Это был кризис, после которого энергия воскресла с новой силой и напряженностью, но это была энергия не романтических порывов/ а сознательной борьбы с гнетущими обстоятельствами. Юноша впервые трезво взглянул на свое положение и сознал, что даром ему ничего не дастся, что достигнуть чего-нибудь он может только усидчивым, кропотливым трудом, и в нем появились первые проблески нового идеала – идеала положительного труженика, который, энергично стремясь к высоким целям, не пренебрегает в то же время материальными условиями жизни, сознает их неотразимость и старается принимать их в соображение при каждом своем шаге:
«Тогда я все собирался ехать в университет, – пишет он об этой перемене в начале 1853 года, – и между тем ничего не делал: нынче мои предположения определеннее, и я готовлюсь их выполнить.
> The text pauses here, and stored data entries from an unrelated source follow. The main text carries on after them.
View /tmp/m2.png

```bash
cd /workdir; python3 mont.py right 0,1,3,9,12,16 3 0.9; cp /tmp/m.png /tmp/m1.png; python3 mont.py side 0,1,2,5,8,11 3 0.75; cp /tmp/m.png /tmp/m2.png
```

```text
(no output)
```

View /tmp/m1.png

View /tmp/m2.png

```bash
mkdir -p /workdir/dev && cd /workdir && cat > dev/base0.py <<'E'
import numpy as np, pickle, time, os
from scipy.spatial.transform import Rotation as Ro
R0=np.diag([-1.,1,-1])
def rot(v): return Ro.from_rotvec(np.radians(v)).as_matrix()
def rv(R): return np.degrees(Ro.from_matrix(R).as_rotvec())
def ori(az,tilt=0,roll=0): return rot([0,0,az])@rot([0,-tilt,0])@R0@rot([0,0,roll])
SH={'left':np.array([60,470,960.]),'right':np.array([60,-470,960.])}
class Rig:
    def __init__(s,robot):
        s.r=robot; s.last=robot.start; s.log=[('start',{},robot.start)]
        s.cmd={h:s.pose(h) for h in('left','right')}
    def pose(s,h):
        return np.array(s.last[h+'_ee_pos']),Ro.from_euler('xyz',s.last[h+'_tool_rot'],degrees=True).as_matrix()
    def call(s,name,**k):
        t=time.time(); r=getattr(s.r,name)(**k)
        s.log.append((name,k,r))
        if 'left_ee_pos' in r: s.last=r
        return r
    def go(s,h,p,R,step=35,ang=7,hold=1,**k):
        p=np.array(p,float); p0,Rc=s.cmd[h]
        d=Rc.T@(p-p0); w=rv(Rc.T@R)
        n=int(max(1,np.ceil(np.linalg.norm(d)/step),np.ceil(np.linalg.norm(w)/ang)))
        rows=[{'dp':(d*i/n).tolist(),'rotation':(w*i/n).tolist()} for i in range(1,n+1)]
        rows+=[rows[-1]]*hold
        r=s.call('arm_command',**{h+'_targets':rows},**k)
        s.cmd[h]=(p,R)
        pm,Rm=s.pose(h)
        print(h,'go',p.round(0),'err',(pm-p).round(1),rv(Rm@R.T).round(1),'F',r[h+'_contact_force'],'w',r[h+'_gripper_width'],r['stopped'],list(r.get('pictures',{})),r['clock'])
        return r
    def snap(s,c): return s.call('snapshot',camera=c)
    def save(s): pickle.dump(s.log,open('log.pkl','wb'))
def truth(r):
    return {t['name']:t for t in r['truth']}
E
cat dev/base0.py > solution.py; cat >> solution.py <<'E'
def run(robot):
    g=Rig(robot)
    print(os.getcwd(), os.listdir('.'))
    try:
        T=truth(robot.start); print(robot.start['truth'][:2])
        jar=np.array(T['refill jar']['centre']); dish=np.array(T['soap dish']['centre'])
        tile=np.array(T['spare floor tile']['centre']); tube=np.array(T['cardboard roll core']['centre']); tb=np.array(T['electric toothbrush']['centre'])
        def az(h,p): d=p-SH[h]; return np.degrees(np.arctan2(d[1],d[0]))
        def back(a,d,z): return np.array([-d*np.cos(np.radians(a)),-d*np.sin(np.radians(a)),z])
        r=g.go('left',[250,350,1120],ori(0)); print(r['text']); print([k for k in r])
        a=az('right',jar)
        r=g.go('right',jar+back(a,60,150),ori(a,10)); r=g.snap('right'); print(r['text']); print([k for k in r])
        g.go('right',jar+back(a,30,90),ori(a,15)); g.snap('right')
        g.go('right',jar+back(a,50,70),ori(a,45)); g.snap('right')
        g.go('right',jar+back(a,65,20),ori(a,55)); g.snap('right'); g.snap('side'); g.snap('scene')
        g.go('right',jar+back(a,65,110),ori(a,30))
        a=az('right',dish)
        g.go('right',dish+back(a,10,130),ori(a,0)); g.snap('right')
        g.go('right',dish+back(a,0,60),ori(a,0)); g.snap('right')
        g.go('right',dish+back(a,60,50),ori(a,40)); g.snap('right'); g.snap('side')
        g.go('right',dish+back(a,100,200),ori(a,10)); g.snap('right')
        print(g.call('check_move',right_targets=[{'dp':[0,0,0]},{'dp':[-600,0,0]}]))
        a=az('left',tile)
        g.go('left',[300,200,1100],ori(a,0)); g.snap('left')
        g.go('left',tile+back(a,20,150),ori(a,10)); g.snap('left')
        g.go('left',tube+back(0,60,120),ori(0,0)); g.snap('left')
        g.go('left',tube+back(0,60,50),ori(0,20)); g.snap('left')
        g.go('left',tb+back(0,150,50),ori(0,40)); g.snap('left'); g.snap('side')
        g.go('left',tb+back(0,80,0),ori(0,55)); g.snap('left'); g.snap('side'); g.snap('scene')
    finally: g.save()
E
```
Тогда мне представлялось, что в университете лучше учиться, чем в академии. Но я считал тогда совершенно излишним думать о том, что будет по окончании курса; теперь я подумал об этом и нашел, что разница между тем и другим самая малая, а между тем сберегается в четыре года около 100 рублей серебром – вещь немаловажная. Кроме того, заметно даже мне самому (впрочем, это не диво: я люблю наблюдать над собой), что я сделался гораздо серьезнее, положительнее, чем прежде. Бывало, я хотел все исчислить, все понять и узнать: науки казались мне лучше всего, и моей страстью к книгам я хотел доказывать – для самого себя – бескорыстное служение и природное призвание к науке. Ныне я в своих мечтах не забываю и деньги и, рассчитывая на славу, рассчитываю вместе на барыши, хотя не могу еще отказаться от плана – употребить их опять-таки для приобретения новой славы. Страсть мою к книгам я не называю нынче влечением к науке, а настоящим ее именем, и вижу в ней только признак того, что я большой библиофил, потому что я люблю книги, какого бы рода они ни были, и сгораю желанием, увидя книгу, не узнать то, что в ней написано, но только узнать, что это за книга, какова и прочее. Самому чтению какой бы то ни было книги я большею частью предаюсь только для удовольствия сказать себе: читал то и то; эта и другая, и третья, и десятая книга мне известны… Поэтому-то я так люблю ныне читать журналы и преимущественно отдел библиографии и журнальные заметки. Недавно присоединилось сюда и другое побуждение: я читаю чаще для того, что это пригодится на приемном экзамене. Далее я пока не простираюсь. Литературные цели мои достигаются пока только записываньем, списываньем и писаньем».